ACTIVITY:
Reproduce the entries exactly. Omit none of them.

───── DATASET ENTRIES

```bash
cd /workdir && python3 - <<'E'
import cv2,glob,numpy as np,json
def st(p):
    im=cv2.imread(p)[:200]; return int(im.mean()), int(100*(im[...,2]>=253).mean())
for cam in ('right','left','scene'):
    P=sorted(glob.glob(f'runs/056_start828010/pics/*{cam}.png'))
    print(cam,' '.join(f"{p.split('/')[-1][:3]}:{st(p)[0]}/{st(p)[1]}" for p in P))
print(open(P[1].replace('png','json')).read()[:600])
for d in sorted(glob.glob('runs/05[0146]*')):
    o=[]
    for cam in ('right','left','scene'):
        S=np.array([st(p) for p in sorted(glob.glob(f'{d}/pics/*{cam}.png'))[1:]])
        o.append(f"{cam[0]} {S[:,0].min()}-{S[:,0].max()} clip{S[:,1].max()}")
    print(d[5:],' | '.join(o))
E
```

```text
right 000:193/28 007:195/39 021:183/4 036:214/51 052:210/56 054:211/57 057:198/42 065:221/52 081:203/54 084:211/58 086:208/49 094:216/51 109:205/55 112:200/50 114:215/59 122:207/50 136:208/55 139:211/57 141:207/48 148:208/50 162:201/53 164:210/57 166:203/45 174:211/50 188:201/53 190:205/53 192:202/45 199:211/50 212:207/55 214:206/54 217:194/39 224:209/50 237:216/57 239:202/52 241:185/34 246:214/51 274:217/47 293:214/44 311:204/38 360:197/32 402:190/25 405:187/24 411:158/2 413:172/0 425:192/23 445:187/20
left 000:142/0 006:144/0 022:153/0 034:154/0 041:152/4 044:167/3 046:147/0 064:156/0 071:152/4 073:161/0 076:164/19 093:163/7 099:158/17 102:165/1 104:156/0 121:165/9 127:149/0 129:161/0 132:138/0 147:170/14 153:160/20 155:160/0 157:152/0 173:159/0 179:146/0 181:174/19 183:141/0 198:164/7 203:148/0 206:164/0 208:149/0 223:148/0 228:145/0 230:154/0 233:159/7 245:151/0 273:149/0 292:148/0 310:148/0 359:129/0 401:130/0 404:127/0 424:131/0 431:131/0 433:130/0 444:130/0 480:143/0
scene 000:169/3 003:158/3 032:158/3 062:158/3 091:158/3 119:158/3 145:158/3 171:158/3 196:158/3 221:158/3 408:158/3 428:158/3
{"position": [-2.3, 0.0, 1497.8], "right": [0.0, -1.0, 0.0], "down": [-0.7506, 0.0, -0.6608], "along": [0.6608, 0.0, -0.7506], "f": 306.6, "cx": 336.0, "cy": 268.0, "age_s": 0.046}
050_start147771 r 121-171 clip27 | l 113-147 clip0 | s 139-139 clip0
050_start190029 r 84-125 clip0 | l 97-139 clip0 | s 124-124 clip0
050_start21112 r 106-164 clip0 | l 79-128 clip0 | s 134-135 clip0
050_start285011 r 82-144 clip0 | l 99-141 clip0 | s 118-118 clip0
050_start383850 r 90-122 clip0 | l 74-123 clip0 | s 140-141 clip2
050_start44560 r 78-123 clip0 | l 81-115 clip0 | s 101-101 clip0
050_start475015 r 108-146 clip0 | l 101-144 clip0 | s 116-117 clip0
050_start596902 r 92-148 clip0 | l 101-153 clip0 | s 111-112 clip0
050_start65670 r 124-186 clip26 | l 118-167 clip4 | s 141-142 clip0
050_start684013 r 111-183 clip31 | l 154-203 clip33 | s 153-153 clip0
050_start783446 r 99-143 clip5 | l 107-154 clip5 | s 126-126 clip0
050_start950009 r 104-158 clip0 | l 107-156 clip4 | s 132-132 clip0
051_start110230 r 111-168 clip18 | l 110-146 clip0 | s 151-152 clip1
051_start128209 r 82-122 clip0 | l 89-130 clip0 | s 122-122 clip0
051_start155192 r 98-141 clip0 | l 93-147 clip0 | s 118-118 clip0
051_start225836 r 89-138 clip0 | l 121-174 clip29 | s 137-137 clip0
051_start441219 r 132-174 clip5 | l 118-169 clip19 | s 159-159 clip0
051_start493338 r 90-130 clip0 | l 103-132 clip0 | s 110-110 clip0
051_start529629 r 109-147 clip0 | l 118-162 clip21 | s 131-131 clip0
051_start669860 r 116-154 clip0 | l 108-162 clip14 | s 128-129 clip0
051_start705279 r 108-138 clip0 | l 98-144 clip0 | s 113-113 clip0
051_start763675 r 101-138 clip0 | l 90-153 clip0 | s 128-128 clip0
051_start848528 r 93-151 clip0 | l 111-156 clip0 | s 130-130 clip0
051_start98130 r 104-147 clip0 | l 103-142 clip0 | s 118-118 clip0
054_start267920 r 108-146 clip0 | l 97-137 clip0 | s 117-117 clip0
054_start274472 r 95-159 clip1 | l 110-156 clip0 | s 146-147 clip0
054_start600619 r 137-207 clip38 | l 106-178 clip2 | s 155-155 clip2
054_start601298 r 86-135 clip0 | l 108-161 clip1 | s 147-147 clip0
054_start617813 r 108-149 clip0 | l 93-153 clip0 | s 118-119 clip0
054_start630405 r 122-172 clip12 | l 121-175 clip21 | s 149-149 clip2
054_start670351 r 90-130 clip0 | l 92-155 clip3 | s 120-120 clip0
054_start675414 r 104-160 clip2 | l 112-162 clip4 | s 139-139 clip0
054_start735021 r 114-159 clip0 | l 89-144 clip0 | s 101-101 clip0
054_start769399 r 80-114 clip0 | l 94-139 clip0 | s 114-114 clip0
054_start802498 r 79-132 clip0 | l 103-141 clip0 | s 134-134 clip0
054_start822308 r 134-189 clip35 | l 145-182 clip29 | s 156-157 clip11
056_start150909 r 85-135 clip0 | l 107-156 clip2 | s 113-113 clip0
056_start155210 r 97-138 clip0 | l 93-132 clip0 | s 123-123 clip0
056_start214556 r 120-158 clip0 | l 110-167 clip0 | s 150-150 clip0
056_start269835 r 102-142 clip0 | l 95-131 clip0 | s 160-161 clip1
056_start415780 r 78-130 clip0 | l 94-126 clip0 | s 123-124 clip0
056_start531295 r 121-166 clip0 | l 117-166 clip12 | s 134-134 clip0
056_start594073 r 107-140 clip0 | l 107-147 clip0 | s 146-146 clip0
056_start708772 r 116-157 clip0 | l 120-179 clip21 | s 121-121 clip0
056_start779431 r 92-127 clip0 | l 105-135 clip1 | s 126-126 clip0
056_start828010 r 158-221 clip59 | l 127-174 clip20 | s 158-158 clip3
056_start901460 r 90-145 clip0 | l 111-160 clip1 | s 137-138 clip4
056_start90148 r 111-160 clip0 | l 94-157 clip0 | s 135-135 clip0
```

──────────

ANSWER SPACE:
```bash
cd /workdir && python3 - <<'E'
import cv2,glob,numpy as np,json
def st(p):
    im=cv2.imread(p)[:200]; return int(im.mean()), int(100*(im[...,2]>=253).mean())
for cam in ('right','left','scene'):
    P=sorted(glob.glob(f'runs/056_start828010/pics/*{cam}.png'))
    print(cam,' '.join(f"{p.split('/')[-1][:3]}:{st(p)[0]}/{st(p)[1]}" for p in P))
print(open(P[1].replace('png','json')).read()[:600])
for d in sorted(glob.glob('runs/05[0146]*')):
    o=[]
    for cam in ('right','left','scene'):
        S=np.array([st(p) for p in sorted(glob.glob(f'{d}/pics/*{cam}.png'))[1:]])
        o.append(f"{cam[0]} {S[:,0].min()}-{S[:,0].max()} clip{S[:,1].max()}")
    print(d[5:],' | '.join(o))
E
```

```text
right 000:193/28 007:195/39 021:183/4 036:214/51 052:210/56 054:211/57 057:198/42 065:221/52 081:203/54 084:211/58 086:208/49 094:216/51 109:205/55 112:200/50 114:215/59 122:207/50 136:208/55 139:211/57 141:207/48 148:208/50 162:201/53 164:210/57 166:203/45 174:211/50 188:201/53 190:205/53 192:202/45 199:211/50 212:207/55 214:206/54 217:194/39 224:209/50 237:216/57 239:202/52 241:185/34 246:214/51 274:217/47 293:214/44 311:204/38 360:197/32 402:190/25 405:187/24 411:158/2 413:172/0 425:192/23 445:187/20
left 000:142/0 006:144/0 022:153/0 034:154/0 041:152/4 044:167/3 046:147/0 064:156/0 071:152/4 073:161/0 076:164/19 093:163/7 099:158/17 102:165/1 104:156/0 121:165/9 127:149/0 129:161/0 132:138/0 147:170/14 153:160/20 155:160/0 157:152/0 173:159/0 179:146/0 181:174/19 183:141/0 198:164/7 203:148/0 206:164/0 208:149/0 223:148/0 228:145/0 230:154/0 233:159/7 245:151/0 273:149/0 292:148/0 310:148/0 359:129/0 401:130/0 404:127/0 424:131/0 431:131/0 433:130/0 444:130/0 480:143/0
scene 000:169/3 003:158/3 032:158/3 062:158/3 091:158/3 119:158/3 145:158/3 171:158/3 196:158/3 221:158/3 408:158/3 428:158/3
{"position": [-2.3, 0.0, 1497.8], "right": [0.0, -1.0, 0.0], "down": [-0.7506, 0.0, -0.6608], "along": [0.6608, 0.0, -0.7506], "f": 306.6, "cx": 336.0, "cy": 268.0, "age_s": 0.046}
050_start147771 r 121-171 clip27 | l 113-147 clip0 | s 139-139 clip0
050_start190029 r 84-125 clip0 | l 97-139 clip0 | s 124-124 clip0
050_start21112 r 106-164 clip0 | l 79-128 clip0 | s 134-135 clip0
050_start285011 r 82-144 clip0 | l 99-141 clip0 | s 118-118 clip0
050_start383850 r 90-122 clip0 | l 74-123 clip0 | s 140-141 clip2
050_start44560 r 78-123 clip0 | l 81-115 clip0 | s 101-101 clip0
050_start475015 r 108-146 clip0 | l 101-144 clip0 | s 116-117 clip0
050_start596902 r 92-148 clip0 | l 101-153 clip0 | s 111-112 clip0
050_start65670 r 124-186 clip26 | l 118-167 clip4 | s 141-142 clip0
050_start684013 r 111-183 clip31 | l 154-203 clip33 | s 153-153 clip0
050_start783446 r 99-143 clip5 | l 107-154 clip5 | s 126-126 clip0
050_start950009 r 104-158 clip0 | l 107-156 clip4 | s 132-132 clip0
051_start110230 r 111-168 clip18 | l 110-146 clip0 | s 151-152 clip1
051_start128209 r 82-122 clip0 | l 89-130 clip0 | s 122-122 clip0
051_start155192 r 98-141 clip0 | l 93-147 clip0 | s 118-118 clip0
051_start225836 r 89-138 clip0 | l 121-174 clip29 | s 137-137 clip0
051_start441219 r 132-174 clip5 | l 118-169 clip19 | s 159-159 clip0
051_start493338 r 90-130 clip0 | l 103-132 clip0 | s 110-110 clip0
051_start529629 r 109-147 clip0 | l 118-162 clip21 | s 131-131 clip0
051_start669860 r 116-154 clip0 | l 108-162 clip14 | s 128-129 clip0
051_start705279 r 108-138 clip0 | l 98-144 clip0 | s 113-113 clip0
051_start763675 r 101-138 clip0 | l 90-153 clip0 | s 128-128 clip0
051_start848528 r 93-151 clip0 | l 111-156 clip0 | s 130-130 clip0
051_start98130 r 104-147 clip0 | l 103-142 clip0 | s 118-118 clip0
054_start267920 r 108-146 clip0 | l 97-137 clip0 | s 117-117 clip0
054_start274472 r 95-159 clip1 | l 110-156 clip0 | s 146-147 clip0
054_start600619 r 137-207 clip38 | l 106-178 clip2 | s 155-155 clip2
054_start601298 r 86-135 clip0 | l 108-161 clip1 | s 147-147 clip0
054_start617813 r 108-149 clip0 | l 93-153 clip0 | s 118-119 clip0
054_start630405 r 122-172 clip12 | l 121-175 clip21 | s 149-149 clip2
054_start670351 r 90-130 clip0 | l 92-155 clip3 | s 120-120 clip0
054_start675414 r 104-160 clip2 | l 112-162 clip4 | s 139-139 clip0
054_start735021 r 114-159 clip0 | l 89-144 clip0 | s 101-101 clip0
054_start769399 r 80-114 clip0 | l 94-139 clip0 | s 114-114 clip0
054_start802498 r 79-132 clip0 | l 103-141 clip0 | s 134-134 clip0
054_start822308 r 134-189 clip35 | l 145-182 clip29 | s 156-157 clip11
056_start150909 r 85-135 clip0 | l 107-156 clip2 | s 113-113 clip0
056_start155210 r 97-138 clip0 | l 93-132 clip0 | s 123-123 clip0
056_start214556 r 120-158 clip0 | l 110-167 clip0 | s 150-150 clip0
056_start269835 r 102-142 clip0 | l 95-131 clip0 | s 160-161 clip1
056_start415780 r 78-130 clip0 | l 94-126 clip0 | s 123-124 clip0
056_start531295 r 121-166 clip0 | l 117-166 clip12 | s 134-134 clip0
056_start594073 r 107-140 clip0 | l 107-147 clip0 | s 146-146 clip0
056_start708772 r 116-157 clip0 | l 120-179 clip21 | s 121-121 clip0
056_start779431 r 92-127 clip0 | l 105-135 clip1 | s 126-126 clip0
056_start828010 r 158-221 clip59 | l 127-174 clip20 | s 158-158 clip3
056_start901460 r 90-145 clip0 | l 111-160 clip1 | s 137-138 clip4
056_start90148 r 111-160 clip0 | l 94-157 clip0 | s 135-135 clip0
```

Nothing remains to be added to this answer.